Около этого же времени привезли в Петербург А. А. Тучкова, Н Пл. Огарева, Н. М. Сатина, обвиняемых в коммунизме денежном и матримониальном и либерализме, а также… Илью Селиванова, по доносу пензенского губернатора тоже о его свободомыслии{20}. О боже! Первые трое умели заговорить своих следователей Третьего отделения, а последний, оробевший сильно, не подымал даже глаз на своих судей. В таком виде предстали они перед начальником Третьего отделения, графом Орловым. Сей весьма прозорливый муж, отпуская их «под присмотр полиции», так как никакого действительного проступка не оказалось за ними, произнес, обращаясь к трем первым: «Вот вы, господа, можете смотреть мне прямо в глаза, потому что чистосердечно высказывали свои убеждения, а вот про вас, господин Селиванов, того сказать не могу:{21} совесть в вас должна быть нечиста, и прямо смотреть вы не можете»{22}.
Трудно себе представить, как тогда жили люди. Люди жили, словно притаившись. На улицах и повсюду царствовала полиция, официальная и просто любительская, да аппетиты к грабежу, нажитку, обогащению себя через государство и службу развились до неимоверности. Они даже поощрялись. Что тогда происходило под личиной добрых правил, беспорочного прохождения карьеры, начальнического достоинства! Три миллиона, украденные Политковским у инвалидов, можно сказать под носом у всех властей, составляли еще безделицу перед тем, что делали сановитые мужи вообще{23}. Они участвовали в приисках, страховых обществах, промышленных предприятиях даровыми паями и составляли их прикрытие во всех случаях мошенничества, директорских грабежах акционеров и проч. Никакое предприятие не могло состояться без приглашения в даровые участники вельмож времени, так как всякое, какого характера оно бы ни было, с ними могло надеяться на успех. Они высасывали свою долю из откупов, из тяжб по наследству, из государственных имуществ. О., например, заставил себе дать в Самарской губернии 100 000 десятин, 1500 рублей оброка, кажется, и это без переоценки на будущее время. Грабительство казны и особенно солдат и всего военного снаряда приняло к концу царствования римские размеры. Генерал Э. продал 40 лошадей из фронта по 4000 рублей за каждую своим и чужим офицерам, пополнив их ремонтными лошадьми, на которые казна отпускает 175 рублей{24}.
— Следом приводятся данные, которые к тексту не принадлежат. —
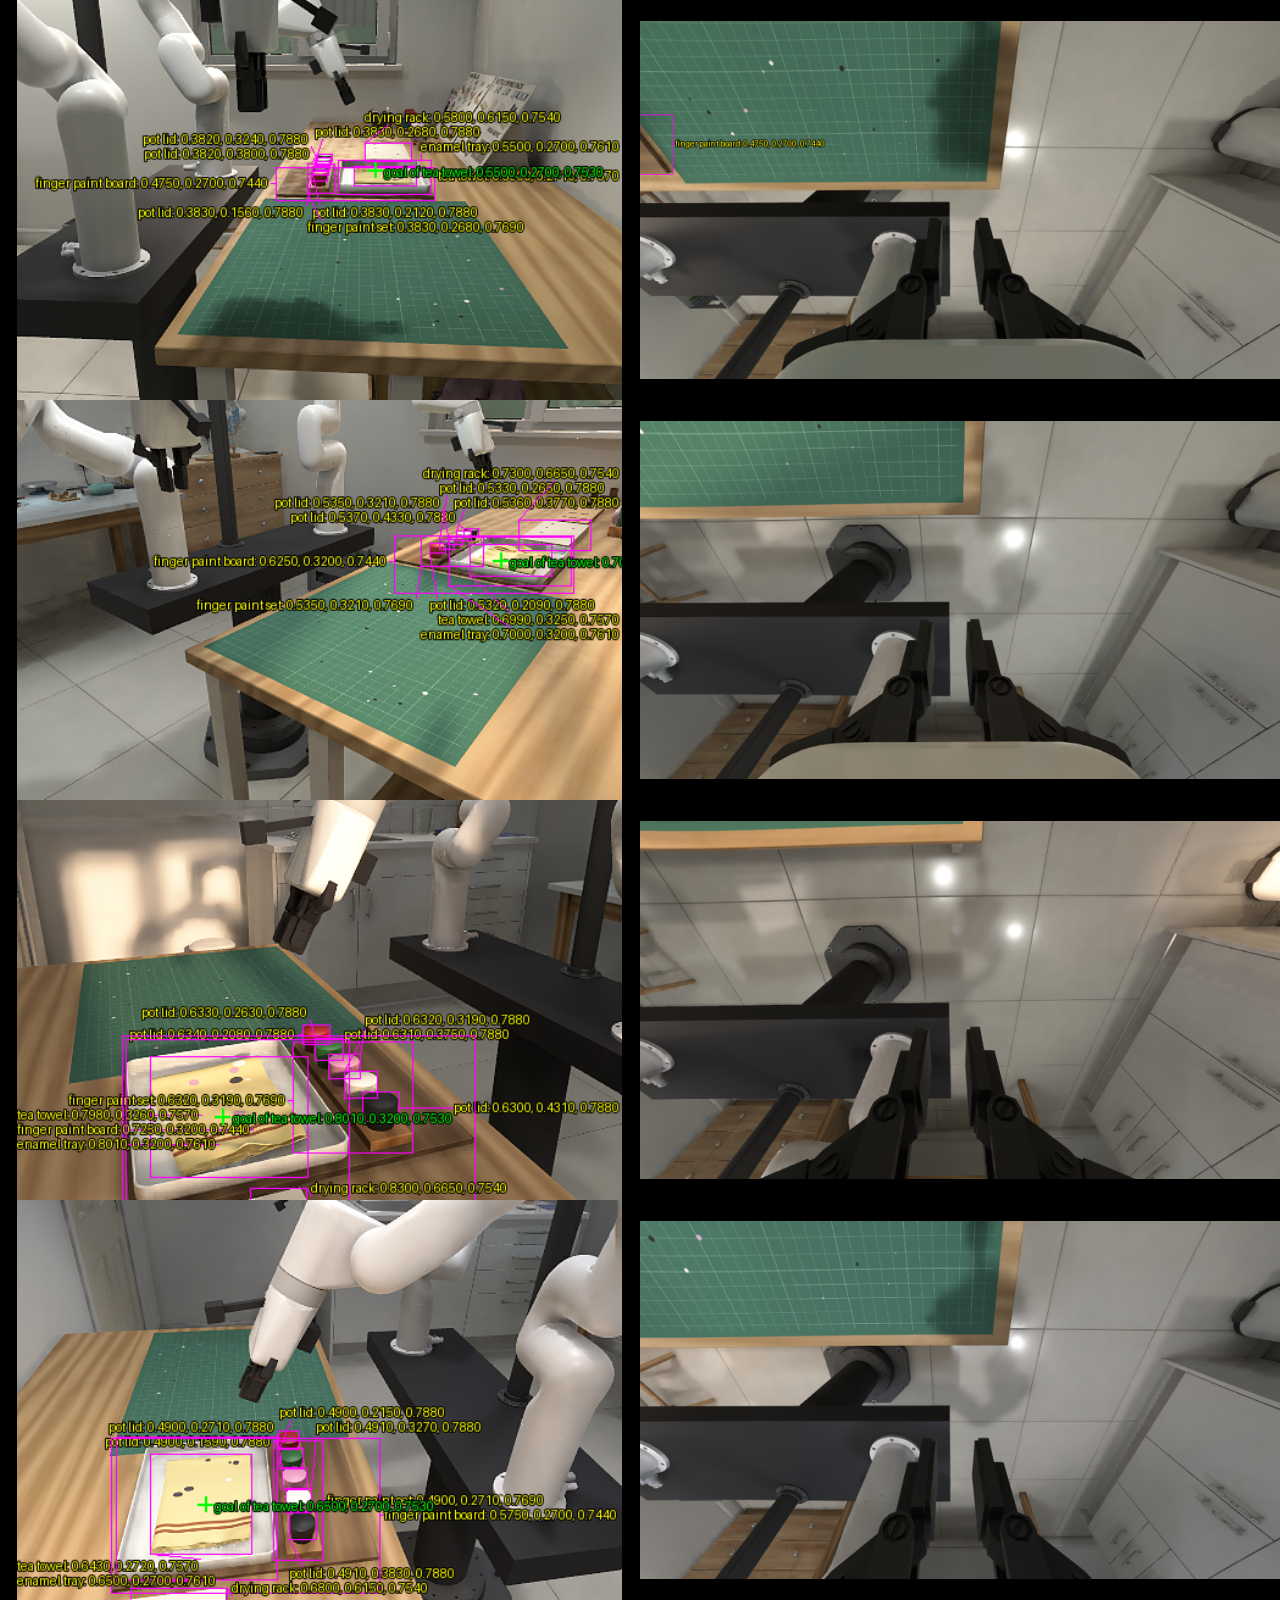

Молчание гробовое царствовало над всем этим миром преступлений, и, разумеется, на высших ступенях силились укрепить это молчание на веки вечные. И тогда уже мыслящим людям было очевидно, что при первом политическом толчке вся эта мерзость запустения, прикрытая ложным величием, блеском и легитимизмом, обнаружится и раскроет всю беспомощность молодого, здорового, но грабимого, отупляемого государства; однако ж никто не предвидел, что толчок явится так скоро и что итоги забывшемуся всесилию и насилию будут подведены еще на наших глазах. Мы сказали о молчании. Не довольно было и молчания. На счету полиции были и все те, которые молчали, а не пользовались мутной водой, которые не вмешивались ни во что и смотрели со стороны на происходящее. Их подстерегали на каждом шагу, предчувствуя врагов. Жить было крайне трудно. Некоторые из нервных господ, вроде В. П. Боткина, который тогда переселился в Петербург как в более безопасное место (Москва была отдана графу Закревскому в безграничное пользование, и там происходили оргии высылок, взяток и проч.), почти что тронулись. Этот господин трепетал за каждый час существования…
Но будет о нем. В это время Ланская, по первому мужу Пушкина, делами которой по дружбе к семейству занимался брат Иван, пришла к мысли издать вновь сочинения Пушкина, имевшие только одно издание, 1837 года{25}. Она обратилась ко мне за советом и прислала на дом к нам два сундука его бумаг. При первом взгляде на бумаги я увидал, какие сокровища еще в них таятся, но мысль о принятии на себя труда издания мне тогда и в голову не приходила. Я только сообщил Ланской план, по которому, казалось мне, должно быть предпринято издание.